Ho Feng-shan honored in California
Hedy Durlester stands before her family picture at the symposium held at consulate general of China in San Francisco for Ho Feng-shan. Chen Jia / China Daily |
For San Francisco resident Hedy Durlester, the story of how her Jewish family escaped from Nazi-occupied Europe to Asia had been kept quiet for years. Her parents never wanted their daughter - 3 years old at the time - to remember the fear they lived through.
But she has learned about a Chinese man who played a major role in her family's safety - Ho Feng-shan, a diplomat who, while serving as the Chinese consul general in Vienna from 1938 to 1940, helped thousands of Jews like Durlester and her family obtain visas and escape the Holocaust.
"He is a very special person. How do you describe somebody like that? I don't know if I could do what he did," she told China Daily on Sunday. "My three children living in the Bay Area all know the story, and we have a movie about him at home."
She and her husband, Mervyn Durlester, were among hundreds of members of the San Francisco Jewish community who participated in a Sunday symposium held at the consulate general of China in San Francisco honoring Ho Feng-shan.
In 2000, Israel bestowed one of its highest honors - the title of "Righteous Among the Nations" - on Ho posthumously "for his humanitarian courage" in the rescue of Austrian Jews.

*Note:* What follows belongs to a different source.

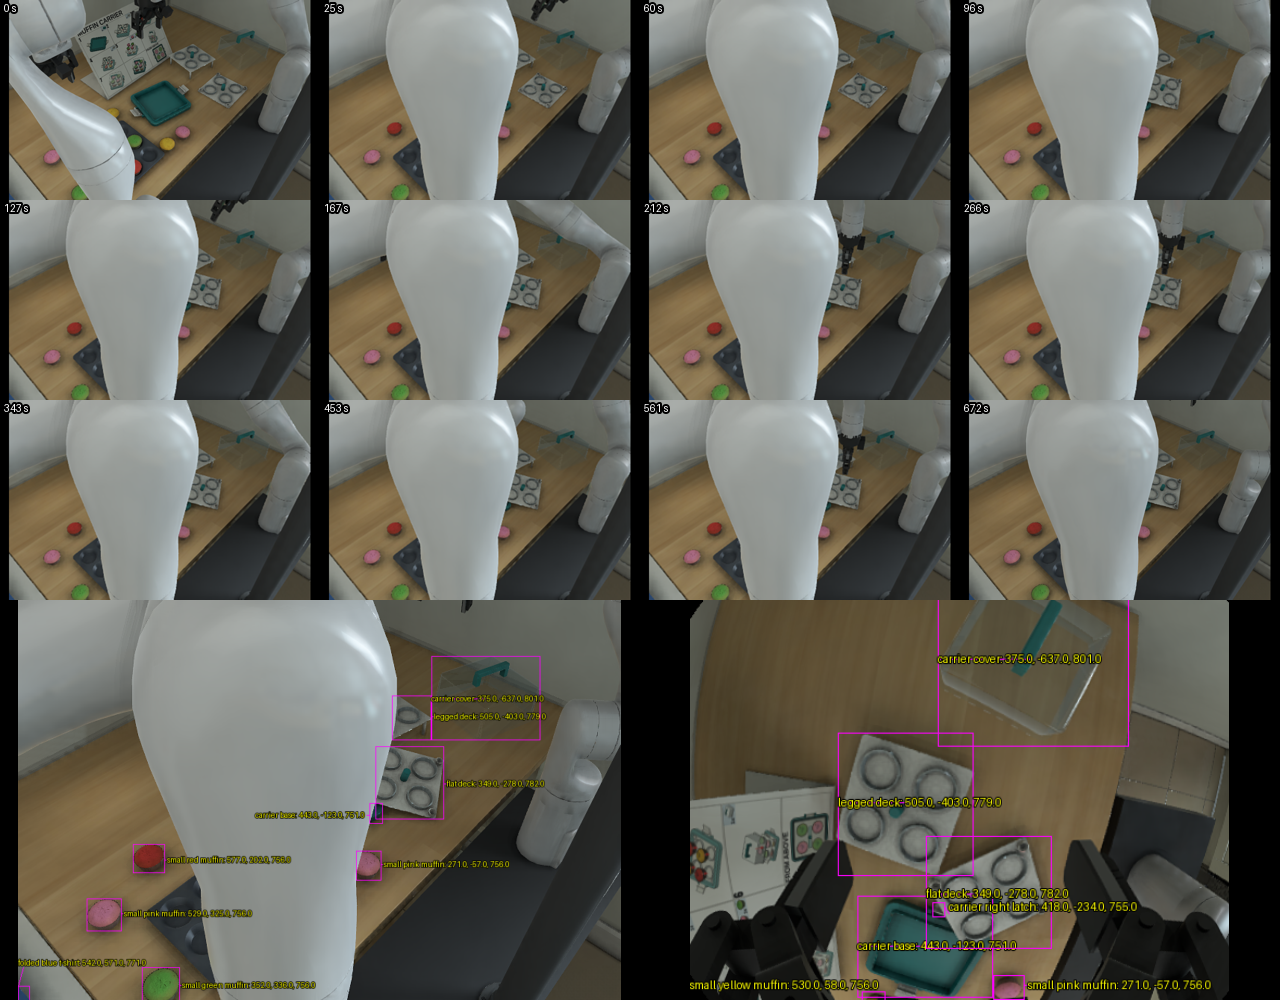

"When my father died in 1997, the story of his humanitarian efforts was completely unknown," says Ho Manli, Ho Feng-shan's daughter.
"Perhaps it was grief - not wanting to let go just yet of my father, perhaps it stirred my journalist's instinct for a good story, which propelled me, a month after my father's death, to embark on an unplanned odyssey into uncharted waters to bring to light a history buried for so many years," she says.
With the Nazi takeover of Austria in March 1938, anti-Semitism and the persecution of Jews erupted in full force. Using a policy of coerced expulsion, Nazi authorities told Jews that if they showed proof of emigration, they, along with relatives deported to Nazi concentration camps, would be allowed to leave.